Les gestionnaires de capital-investissement facturent aux investisseurs fortunés des centaines de millions de frais de performance sur des gains non réalisés avant qu'un actif ne soit vendu, une pratique qui met en lumière les conflits structurels au sein des fonds semi-liquides.
Le fonds Spring de StepStone Group a accumulé 271,3 millions de dollars de frais d'intéressement pour l'exercice clos le 31 mars, presque intégralement sur 1,87 milliard de dollars de gains non réalisés, tandis que les gains réalisés ne totalisaient que 3 millions de dollars. Le fonds, doté de 6,5 milliards de dollars, a affiché un rendement de 43 % sur l'année, les gains nets non réalisés éclipsant les 16,7 millions de dollars de dividendes et d'intérêts et les 3 millions de dollars de gains réalisés.
« Ces frais récompensent les gestionnaires qui utilisent des valorisations optimistes sur des actifs difficiles à évaluer », a déclaré Jonathan Weil, chroniqueur financier au Wall Street Journal spécialisé dans la comptabilité et l'investissement.
StepStone a indiqué que le montant en espèces effectivement versé pour l'année civile 2025 s'élevait à 185 millions de dollars, soit près de 4 % de l'actif net du fonds au 31 décembre. Les frais d'intéressement sont versés annuellement au gestionnaire du fonds, une filiale de StepStone Group, dont l'action a chuté de 3,35 % à l'annonce de cette information.

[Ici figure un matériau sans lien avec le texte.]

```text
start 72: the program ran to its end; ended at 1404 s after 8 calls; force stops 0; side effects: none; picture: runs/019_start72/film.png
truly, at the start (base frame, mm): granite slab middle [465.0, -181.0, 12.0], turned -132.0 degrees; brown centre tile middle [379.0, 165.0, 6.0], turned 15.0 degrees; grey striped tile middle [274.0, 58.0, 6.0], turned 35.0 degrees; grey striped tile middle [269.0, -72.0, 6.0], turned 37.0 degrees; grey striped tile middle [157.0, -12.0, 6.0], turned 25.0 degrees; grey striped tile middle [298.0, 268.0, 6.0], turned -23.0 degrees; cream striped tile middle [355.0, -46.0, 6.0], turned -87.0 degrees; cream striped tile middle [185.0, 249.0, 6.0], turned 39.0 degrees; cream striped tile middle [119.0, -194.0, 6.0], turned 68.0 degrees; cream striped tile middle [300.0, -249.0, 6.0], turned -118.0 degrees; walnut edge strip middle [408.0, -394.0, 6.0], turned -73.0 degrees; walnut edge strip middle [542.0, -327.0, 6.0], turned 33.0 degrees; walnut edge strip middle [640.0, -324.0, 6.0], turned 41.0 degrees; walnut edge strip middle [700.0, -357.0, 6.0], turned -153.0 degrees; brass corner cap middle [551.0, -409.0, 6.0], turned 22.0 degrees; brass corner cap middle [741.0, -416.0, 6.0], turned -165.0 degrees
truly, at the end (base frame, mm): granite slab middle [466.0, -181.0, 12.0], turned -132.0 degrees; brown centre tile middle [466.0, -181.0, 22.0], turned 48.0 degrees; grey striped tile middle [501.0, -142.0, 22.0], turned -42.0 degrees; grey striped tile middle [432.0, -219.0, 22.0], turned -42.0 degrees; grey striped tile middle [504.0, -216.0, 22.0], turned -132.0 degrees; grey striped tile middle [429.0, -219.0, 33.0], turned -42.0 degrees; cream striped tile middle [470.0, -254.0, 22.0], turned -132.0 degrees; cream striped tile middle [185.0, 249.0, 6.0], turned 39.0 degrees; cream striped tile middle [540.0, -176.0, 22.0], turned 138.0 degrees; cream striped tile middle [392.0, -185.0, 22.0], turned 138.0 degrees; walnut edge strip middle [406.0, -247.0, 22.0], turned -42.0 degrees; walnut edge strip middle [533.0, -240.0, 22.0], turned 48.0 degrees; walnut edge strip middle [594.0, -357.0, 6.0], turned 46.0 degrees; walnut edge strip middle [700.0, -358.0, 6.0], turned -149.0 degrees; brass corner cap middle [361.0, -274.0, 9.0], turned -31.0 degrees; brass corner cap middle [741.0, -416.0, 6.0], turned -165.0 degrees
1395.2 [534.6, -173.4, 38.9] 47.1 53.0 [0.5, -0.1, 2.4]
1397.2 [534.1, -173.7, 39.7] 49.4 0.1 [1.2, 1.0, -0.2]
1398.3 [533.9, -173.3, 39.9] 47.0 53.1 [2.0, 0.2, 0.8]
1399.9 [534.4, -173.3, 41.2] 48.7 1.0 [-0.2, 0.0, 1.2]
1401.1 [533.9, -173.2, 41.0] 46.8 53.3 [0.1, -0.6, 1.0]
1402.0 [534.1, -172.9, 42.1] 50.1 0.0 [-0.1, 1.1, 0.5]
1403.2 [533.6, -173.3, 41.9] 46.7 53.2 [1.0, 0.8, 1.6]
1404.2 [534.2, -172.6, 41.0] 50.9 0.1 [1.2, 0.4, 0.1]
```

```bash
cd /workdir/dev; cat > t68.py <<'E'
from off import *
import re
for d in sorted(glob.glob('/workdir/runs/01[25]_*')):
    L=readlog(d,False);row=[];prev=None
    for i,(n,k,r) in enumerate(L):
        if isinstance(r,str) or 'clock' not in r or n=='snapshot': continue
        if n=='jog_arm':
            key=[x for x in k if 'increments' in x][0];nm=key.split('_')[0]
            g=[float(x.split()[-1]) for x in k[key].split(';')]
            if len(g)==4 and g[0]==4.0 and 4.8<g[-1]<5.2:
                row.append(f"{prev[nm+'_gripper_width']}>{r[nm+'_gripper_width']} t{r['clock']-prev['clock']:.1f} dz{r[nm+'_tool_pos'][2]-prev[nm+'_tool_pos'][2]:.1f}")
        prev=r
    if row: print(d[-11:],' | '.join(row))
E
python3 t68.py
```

Cette pratique révèle une différence fondamentale entre les fonds de capital-investissement vendus aux particuliers fortunés et ceux accessibles aux grands investisseurs institutionnels, qui facturent généralement des frais de performance uniquement après la vente des actifs. Avec un plafond de rachat limité à 2,5 % des actions en circulation chaque trimestre pour le fonds Spring, les investisseurs souhaitant sortir sont confrontés à une liquidité restreinte — pourtant, le gestionnaire perçoit des frais d'avance sur des gains qui pourraient ne jamais se matérialiser.
Des dynamiques similaires ont été observées chez d'autres grandes firmes. TPG Private Equity Opportunities, un fonds de 1,6 milliard de dollars lancé il y a près de deux ans, a facturé aux investisseurs 19,3 millions de dollars de frais de performance en 2025 sur 169 millions de dollars de gains non réalisés. Les gains réalisés étaient nuls, et les revenus de dividendes et d'intérêts atteignaient à peine 2,6 millions de dollars. Le fonds a déclaré avoir versé 8,3 millions de dollars en espèces en janvier dernier et 8,3 millions de dollars en actions.
Chez KKR Private Equity Conglomerate, un fonds de 11,8 milliards de dollars, les frais de performance pour 2025 ont atteint 203,2 millions de dollars, en sus de 78,7 millions de dollars de frais de gestion. Les gains nets non réalisés s'élevaient à environ 1,2 milliard de dollars, tandis que le fonds a déclaré 110,6 millions de dollars de revenus de dividendes et des pertes nettes réalisées de 27,9 millions de dollars. KKR a réglé ses frais de performance en actions.
Le compromis des fonds semi-liquides
La structure permanente qui rend ces frais possibles crée également des risques de liquidité. Spring lève des capitaux mensuellement tout en offrant aux investisseurs des offres de rachat trimestrielles plafonnées à 2,5 % des actions en circulation. Ce décalage entre la liquidité à court terme et les actifs illiquides à long terme aux valorisations opaques s'est déjà manifesté dans le crédit privé, où les investisseurs ont cette année submergé les gestionnaires de demandes de rachat dépassant souvent les limites trimestrielles de rachat.
Le bilan de StepStone Group reflète ce coût. Le passif de la société mère lié à son accord de rémunération avec son équipe de gestion de patrimoine privé a plus que triplé pour atteindre environ 2,3 milliards de dollars au cours de l'exercice clos le 31 mars, en partie en raison des frais de l'année dernière chez Spring. En conséquence, les capitaux propres ordinaires de StepStone Group sont devenus négatifs.
Les enjeux pour les investisseurs fortunés
Pour les investisseurs individuels dans les fonds de capital-investissement semi-liquides, le compromis est clair : accès à des stratégies de type institutionnel en échange de frais sur des gains papier et d'options de sortie limitées. Les états financiers de ces fonds, contrairement à ceux des véhicules institutionnels, sont divulgués publiquement car ils sont enregistrés auprès de la SEC — offrant une transparence rare dans un segment du marché où les frais dépassent souvent les réalisations en espèces.
Le risque de se retrouver piégé n'est pas la seule préoccupation. Comme l'a noté le rapport du WSJ, « les personnes qui gèrent leurs actifs préfèrent souvent se payer en premier. »
Cet article est fourni à titre d'information uniquement et ne constitue pas un conseil en investissement.